Während er langsam in der Richtung nach der Schlucht zurückschritt, bedachte er, was zu tun sei. Er wurde mit sich einig, weder dem Herrn Hochmeister noch dem Junker von der Buche etwas von dieser sonderbaren Begegnung zu sagen, übrigens aber sich alles wohl zu merken und bei nächster Gelegenheit dem Bischof Bericht zu erstatten. Der würde sich's wohl zusammenreimen, meinte er.
Als er an den Halteplatz kam, waren die Jäger schon fort. Er zäumte sein Pferd auf und folgte ihnen.
An der Stelle, wo der Hirsch lag, waren sie vorübergeritten. Schade um den Braten, dachte er, sprang ab und lud das Wild auf. Im Dorfe Okonin gab er's den Bauern mit dem Befehl, es nach dem Schlosse zu schaffen.
Noch denselben Tag verließ Hans von der Buche die Engelsburg, um zu Hause seine Wirtschaft zu übernehmen. Der Hochmeister hatte sich in sein Gemach eingeschlossen und wollte ihn nicht mehr sprechen.

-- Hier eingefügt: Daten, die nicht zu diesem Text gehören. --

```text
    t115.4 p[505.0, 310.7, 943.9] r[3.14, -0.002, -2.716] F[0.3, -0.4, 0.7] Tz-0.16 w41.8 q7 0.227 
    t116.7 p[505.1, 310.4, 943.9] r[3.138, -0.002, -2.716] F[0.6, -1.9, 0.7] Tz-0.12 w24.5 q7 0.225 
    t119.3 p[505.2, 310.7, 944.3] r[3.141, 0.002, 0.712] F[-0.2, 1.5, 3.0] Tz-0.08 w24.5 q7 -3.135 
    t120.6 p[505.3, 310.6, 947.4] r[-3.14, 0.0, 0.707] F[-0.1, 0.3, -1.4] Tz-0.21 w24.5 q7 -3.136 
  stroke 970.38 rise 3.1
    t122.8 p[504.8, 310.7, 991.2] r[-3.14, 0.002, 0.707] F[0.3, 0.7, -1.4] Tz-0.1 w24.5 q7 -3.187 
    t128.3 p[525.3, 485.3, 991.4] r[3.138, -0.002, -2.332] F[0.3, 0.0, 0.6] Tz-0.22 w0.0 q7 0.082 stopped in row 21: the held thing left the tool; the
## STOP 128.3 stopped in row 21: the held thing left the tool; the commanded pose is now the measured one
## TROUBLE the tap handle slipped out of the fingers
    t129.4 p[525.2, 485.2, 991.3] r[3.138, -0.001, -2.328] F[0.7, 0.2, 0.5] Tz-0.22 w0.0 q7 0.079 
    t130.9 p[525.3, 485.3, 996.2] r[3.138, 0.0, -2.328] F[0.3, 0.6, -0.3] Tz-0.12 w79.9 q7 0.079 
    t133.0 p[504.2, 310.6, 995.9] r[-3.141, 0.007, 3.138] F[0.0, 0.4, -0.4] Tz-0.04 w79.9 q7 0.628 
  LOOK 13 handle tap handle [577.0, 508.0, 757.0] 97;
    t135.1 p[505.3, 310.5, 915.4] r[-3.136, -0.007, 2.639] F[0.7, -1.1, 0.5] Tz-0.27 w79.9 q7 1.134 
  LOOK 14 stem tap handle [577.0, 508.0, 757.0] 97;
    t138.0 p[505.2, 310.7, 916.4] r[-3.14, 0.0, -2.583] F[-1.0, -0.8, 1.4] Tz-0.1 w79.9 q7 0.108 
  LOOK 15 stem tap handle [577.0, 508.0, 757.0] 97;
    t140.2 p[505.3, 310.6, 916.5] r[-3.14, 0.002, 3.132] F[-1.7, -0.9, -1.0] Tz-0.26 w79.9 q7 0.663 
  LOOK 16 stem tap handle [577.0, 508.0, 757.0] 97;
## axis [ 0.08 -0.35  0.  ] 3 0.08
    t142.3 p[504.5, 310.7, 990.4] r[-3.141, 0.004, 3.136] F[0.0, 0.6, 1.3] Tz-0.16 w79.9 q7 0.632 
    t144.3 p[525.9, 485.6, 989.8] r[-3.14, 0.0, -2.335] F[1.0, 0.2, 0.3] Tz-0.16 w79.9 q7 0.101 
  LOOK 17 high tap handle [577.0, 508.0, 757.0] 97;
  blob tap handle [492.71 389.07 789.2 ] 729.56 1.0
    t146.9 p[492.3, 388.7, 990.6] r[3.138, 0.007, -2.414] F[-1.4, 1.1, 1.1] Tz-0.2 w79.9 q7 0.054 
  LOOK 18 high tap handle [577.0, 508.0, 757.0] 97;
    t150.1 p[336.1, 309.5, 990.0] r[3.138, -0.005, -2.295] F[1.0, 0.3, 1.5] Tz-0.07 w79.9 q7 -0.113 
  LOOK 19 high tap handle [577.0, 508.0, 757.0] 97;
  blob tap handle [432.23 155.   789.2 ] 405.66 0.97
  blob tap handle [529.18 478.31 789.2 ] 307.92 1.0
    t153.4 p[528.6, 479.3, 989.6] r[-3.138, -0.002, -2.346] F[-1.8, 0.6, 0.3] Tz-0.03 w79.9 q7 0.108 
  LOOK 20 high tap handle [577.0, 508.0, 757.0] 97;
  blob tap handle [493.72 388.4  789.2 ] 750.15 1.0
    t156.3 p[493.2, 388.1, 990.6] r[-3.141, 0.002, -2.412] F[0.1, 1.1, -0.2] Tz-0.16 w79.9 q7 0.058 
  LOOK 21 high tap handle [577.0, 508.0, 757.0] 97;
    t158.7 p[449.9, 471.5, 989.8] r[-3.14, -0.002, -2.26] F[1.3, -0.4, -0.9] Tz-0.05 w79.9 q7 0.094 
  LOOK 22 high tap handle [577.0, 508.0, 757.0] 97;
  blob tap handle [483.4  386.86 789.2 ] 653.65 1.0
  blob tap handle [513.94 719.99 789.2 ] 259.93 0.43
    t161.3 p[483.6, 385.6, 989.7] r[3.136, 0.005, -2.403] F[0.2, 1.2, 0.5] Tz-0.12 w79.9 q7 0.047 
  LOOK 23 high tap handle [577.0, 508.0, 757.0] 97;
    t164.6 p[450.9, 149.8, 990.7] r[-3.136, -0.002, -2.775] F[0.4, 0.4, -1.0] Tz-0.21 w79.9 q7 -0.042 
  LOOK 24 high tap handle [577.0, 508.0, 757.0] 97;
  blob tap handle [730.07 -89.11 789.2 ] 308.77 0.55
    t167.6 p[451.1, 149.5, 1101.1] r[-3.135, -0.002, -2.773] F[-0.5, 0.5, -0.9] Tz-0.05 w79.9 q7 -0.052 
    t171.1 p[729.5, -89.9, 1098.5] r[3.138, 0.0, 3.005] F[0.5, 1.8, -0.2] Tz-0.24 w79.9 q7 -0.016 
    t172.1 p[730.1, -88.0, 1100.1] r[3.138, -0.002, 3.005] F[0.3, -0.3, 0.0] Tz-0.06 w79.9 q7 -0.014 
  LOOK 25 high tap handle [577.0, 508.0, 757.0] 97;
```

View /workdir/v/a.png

Bald nach diesem Vorfalle begab Heinrich von Plauen sich nach der Stadt Thorn, um mit dem König über den Frieden zu verhandeln.
24. EINE SAMARITERIN
Sczanowa lag einige Meilen von der Grenze auf einer mäßigen Erhöhung des Weichselufers. Das, was die Besitzer selbst »das Schloß« nannten, war ein lang hingestrecktes Gebäude unter Strohdach, dessen beide Flügel sich im rechten Winkel an einen viereckigen plumpen Turm von drei Stockwerken anlehnten, der aus rohen Feldsteinen aufgeführt war und wohl schon ein paar Jahrhunderte überdauert hatte. In den Seitenflügeln befanden sich menschliche Wohnungen, aber auch Ställe für Pferde und Vieh und unter den Dächern Getreideschüttungen. Vor den Türen lagen ungeheure Misthaufen auf dem Hofe, der auf der dritten und vierten Seite teils durch Gebäude, deren Dach fast bis zur Erde reichte, teils durch einen verfallenen Palisadenzaun abgegrenzt wurde. Um dieses Viereck lagen ohne Ordnung Lehmhütten von schlechtestem Aussehen in großer Anzahl, die meisten mit seitwärts gesenktem Strohdach und gestütztem Giebel. Weiter die Uferhöhe hinauf zeigten sich auch noch einfachere Wohnplätze: bloße Bedachungen über Gruben, an den Giebelseiten durch aufgeschichtete Rasenstücke notdürftig geschlossen, ganz ohne Fensteröffnungen und mit einem niedrigen Loch statt der Tür. Noch weiter hinaus, schon nahe der Uferböschung, waren in langen Reihen mächtige Baumstämme, daneben auch Bretter aufgestapelt. Von hier führte ein breiter Weg zum Flusse hinab, wenn man eine geebnete Strecke einen Weg nennen will.